No, no es la tentación. No es esa imagen de un diablo que tienta a los humanos con fama, gloria, dinero o felicidad. Tampoco Tomás Lipan es uno de esos músicos que necesita sumergirse en la leyenda de los cruces de caminos, esos lugares donde los contratos, los pactos con el diablo implican entregar el alma a cambio de la destreza musical. No. Es la versión del diablo del Norte Argentino, el que se entierra una vez al año en el final de los carnavales. Es él quien lo anda buscando a Lipan. No para cobrarle una deuda. Ni para tentarlo. Solo para preguntarle.

El diablo es, hacia el interior de la película, el que ocupa otro lugar –el del director, el del espectador, ambos igualados en esa situación-. Es quien quiere saber quién es Tomás Lipán, de dónde viene. Pero no es quien lo lleva: es el diablo el que lo sigue en el recorrido que implica cada respuesta a sus preguntas. Es Lipán quien lo arrastra a su territorio: lo saca de esa ensoñación que lo hace fluctuar entre la salina y la sala de teatro y lo lleva con él hasta lo que queda de la casa de su infancia, a los escenarios que lo reciben en Jujuy, a los carnavales en donde se mezcla con el pueblo. En esos espacios, Lipán canta. Sus canciones se presentan como si se tratara de conjuros que lanza al aire y que terminan por hacer bailar a su antagonista. Allí no hay disputa, es que el diablo quiere entender de qué se trata ser Tomás Lipán, y desde él, ser niño, ser cantor, ser amigo.

Una pregunta en el inicio, define el elemento que articula toda la película. Cuando el diablo le pregunta quién es, el protagonista se define de manera bifronte.

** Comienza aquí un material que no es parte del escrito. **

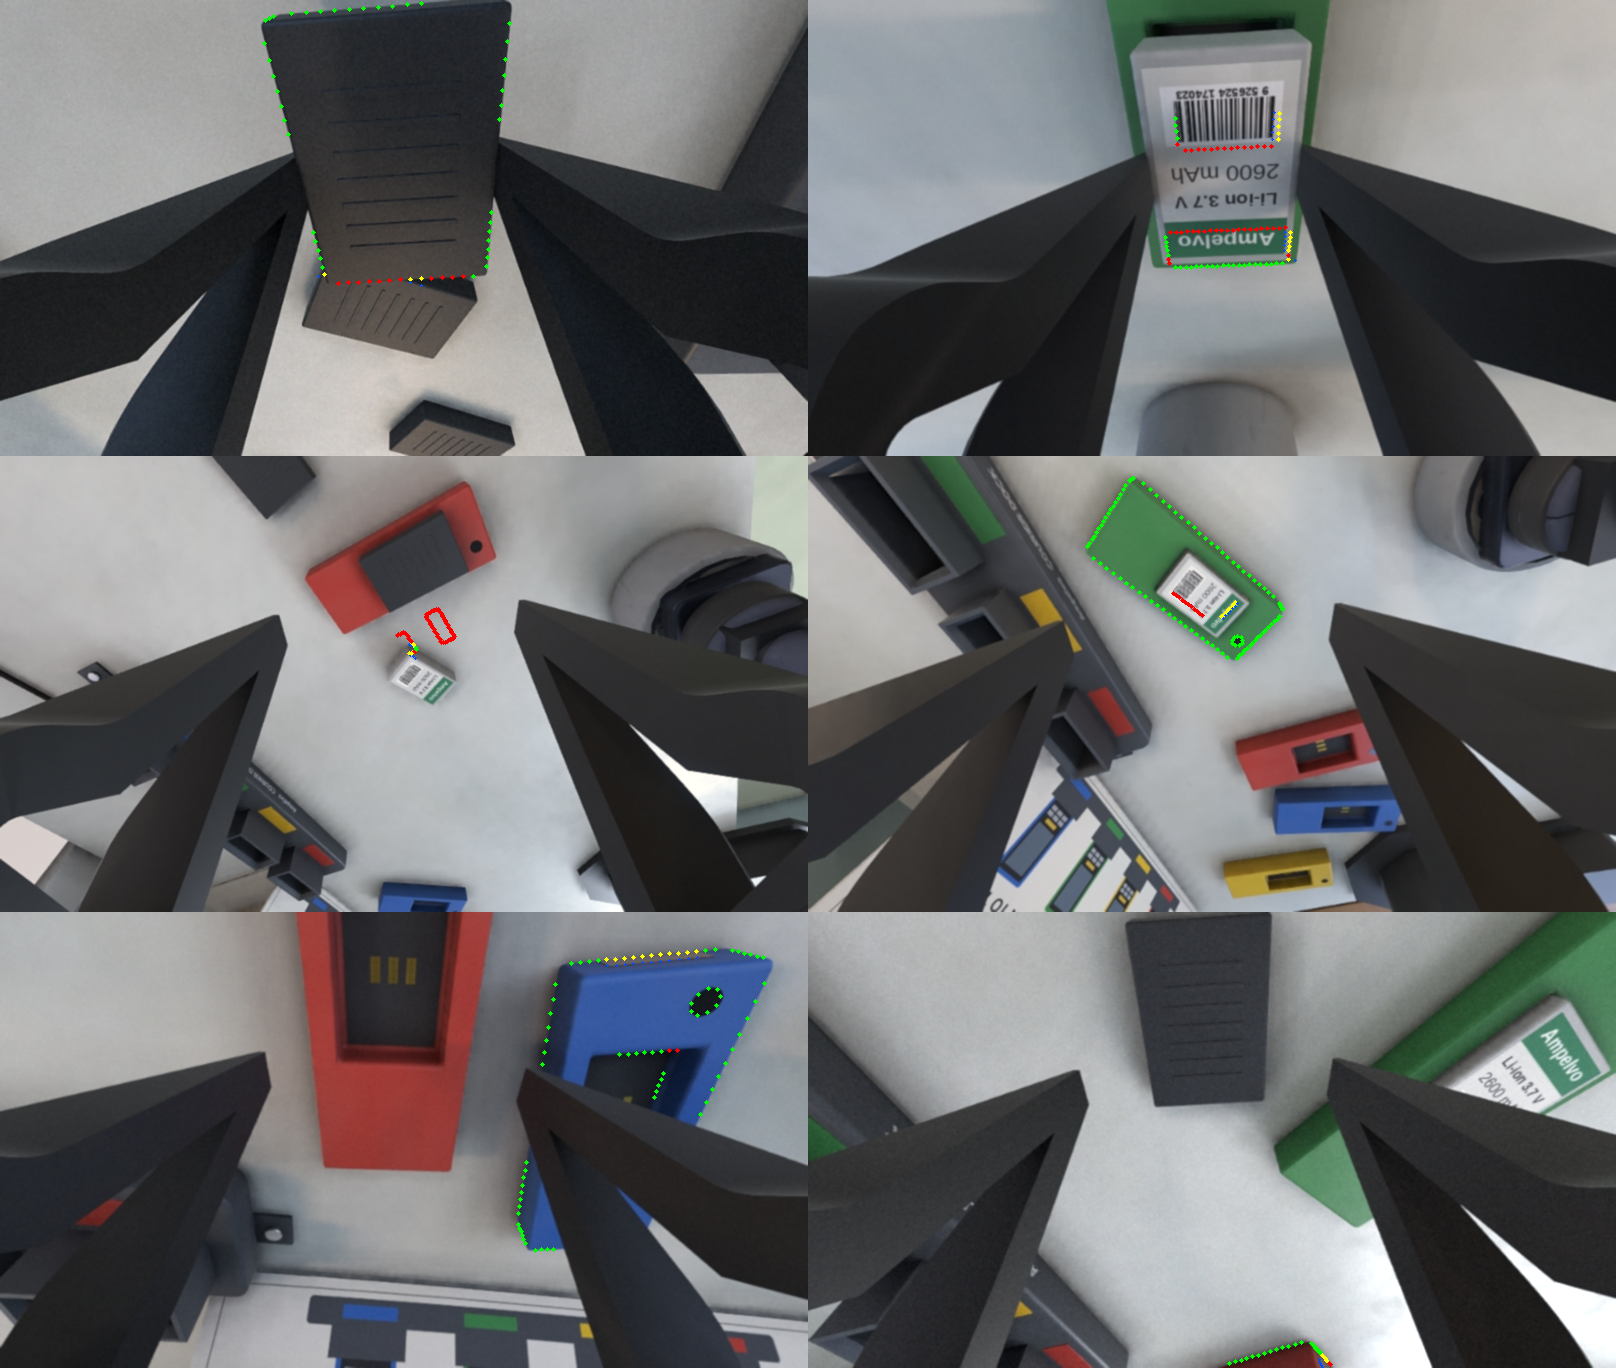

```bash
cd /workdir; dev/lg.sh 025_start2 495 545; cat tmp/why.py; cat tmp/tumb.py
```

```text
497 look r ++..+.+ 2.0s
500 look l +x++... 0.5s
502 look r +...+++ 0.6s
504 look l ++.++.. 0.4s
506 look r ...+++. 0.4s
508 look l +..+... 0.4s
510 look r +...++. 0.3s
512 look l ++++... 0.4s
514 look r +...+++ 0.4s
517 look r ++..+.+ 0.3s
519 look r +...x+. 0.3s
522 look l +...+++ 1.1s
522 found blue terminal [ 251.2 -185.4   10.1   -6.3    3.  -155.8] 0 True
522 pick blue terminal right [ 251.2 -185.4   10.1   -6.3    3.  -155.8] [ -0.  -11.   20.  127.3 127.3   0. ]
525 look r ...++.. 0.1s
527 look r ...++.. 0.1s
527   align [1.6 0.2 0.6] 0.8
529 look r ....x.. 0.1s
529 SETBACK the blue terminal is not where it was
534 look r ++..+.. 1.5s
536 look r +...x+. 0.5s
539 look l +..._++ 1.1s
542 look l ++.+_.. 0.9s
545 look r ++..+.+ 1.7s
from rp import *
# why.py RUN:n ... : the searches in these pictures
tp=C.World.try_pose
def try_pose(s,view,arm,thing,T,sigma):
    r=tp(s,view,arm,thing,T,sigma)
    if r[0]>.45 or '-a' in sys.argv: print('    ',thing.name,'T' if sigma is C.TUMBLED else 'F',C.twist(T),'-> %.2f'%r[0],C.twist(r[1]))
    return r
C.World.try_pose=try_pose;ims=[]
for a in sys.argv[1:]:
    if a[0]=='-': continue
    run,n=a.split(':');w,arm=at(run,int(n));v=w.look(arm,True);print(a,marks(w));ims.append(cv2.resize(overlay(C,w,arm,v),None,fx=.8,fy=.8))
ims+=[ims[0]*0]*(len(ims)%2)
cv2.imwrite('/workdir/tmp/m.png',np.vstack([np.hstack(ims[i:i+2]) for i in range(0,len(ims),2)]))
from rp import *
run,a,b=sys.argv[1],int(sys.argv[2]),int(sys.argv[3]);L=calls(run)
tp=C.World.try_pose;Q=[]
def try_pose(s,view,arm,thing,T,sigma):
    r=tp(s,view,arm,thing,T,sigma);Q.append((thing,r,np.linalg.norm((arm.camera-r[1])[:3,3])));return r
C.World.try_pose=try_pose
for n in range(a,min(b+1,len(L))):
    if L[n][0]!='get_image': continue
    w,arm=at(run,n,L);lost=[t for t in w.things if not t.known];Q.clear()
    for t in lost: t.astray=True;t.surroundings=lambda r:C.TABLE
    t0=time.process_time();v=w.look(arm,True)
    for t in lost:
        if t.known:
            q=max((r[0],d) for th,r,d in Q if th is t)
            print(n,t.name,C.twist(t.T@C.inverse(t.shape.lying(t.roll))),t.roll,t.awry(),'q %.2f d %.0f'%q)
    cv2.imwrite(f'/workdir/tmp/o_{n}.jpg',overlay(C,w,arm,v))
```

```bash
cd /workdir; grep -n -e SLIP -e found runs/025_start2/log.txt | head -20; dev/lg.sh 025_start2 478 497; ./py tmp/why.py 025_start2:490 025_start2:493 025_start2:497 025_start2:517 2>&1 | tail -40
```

De un lado está Tomás Ríos, el hombre sumiso y callado; del otro, Tomás Lipán, el que se sube a los escenarios, pícaro y querendón, como se define a sí mismo. A lo largo de la película, esos dos frentes irán alternándose. Uno aparecerá en los recuerdos de infancia, en la rememoración de los padres, en sus sueños de labrador, en el recuerdo de su hermano Domingo y en el dolor por la muerte de su hija y de su esposa. Es un hombre que, más que sumiso, se permite bordear la nostalgia y esquivar, al menos un poco, la tristeza de las pérdidas. El otro aparece cada vez que la música lo convoca, que su nombre suena en la voz de un presentador al micrófono, en cada instrumento que hace sonar en una sala o en medio de los cerros jujeños.

Lo que el diablo va descubriendo en Lipán es la forma en que la obra se constituye como parte de la herencia del lugar. Lipán retrata a su pueblo, no solamente en el modo en que dice haberlo descubierto en un concierto en Malasia. Sino porque su narrativa apela a personajes que poblaron su historia de vida. Si la música que adopta, plena de huaynos y carnavalitos, es la expresión popular de ese Norte, la lírica vuelve sobre la tierra, sobre el espacio que se habita.

Y allí despunta otro frente doble: el de la música festiva que cuenta historias en las que no está ausente el dolor y la tristeza. Como ese momento en el que toca el acordeón en el funeral de Heriberto, Lipán se asume como continuidad no buscada aún en la muerte de la persona amada por un pueblo, como decantación lógica de la pertenencia a una cultura. Es como el propio Lipán define a los carnavales, a las músicas que toca, en los que conviven sentimientos encontrados. El músico que además se ve entre su tierra natal y la Buenos Aires que le permite llevar sus canciones a otros públicos. Es el que en el tramo final se afirma en la relación con ese Dios al que respeta –y al que rinde honor desde su música, entendiéndolo como una extensión de la relación con la Pachamama- y con ese Diablo que interactúa con él. No hay tragedia posible en ese encuentro. Lipán comprende al Diablo más allá de la construcción cristiana como representación del terror. Hay entre ellos, gestos de complicidad, que entienden que Dios y el Diablo son los dos lados en los que se mueve ese hombre. Rien juntos, se chucean mutuamente. Se tientan y en el final, el Diablo le propone irse juntos. De farra, dice, como si se tratara del compañero ideal para esos lances. Pero Lipán dice que no. Y aquí se queda, y con él, su música y la voz y la música de todo un pueblo.  

Lipán (Argentina, 2025). Dirección y guión: Gonzalo Calzada. Fotografía: Claudio Beiza. Edición: Federico Rozas. Duración: 105 minutos.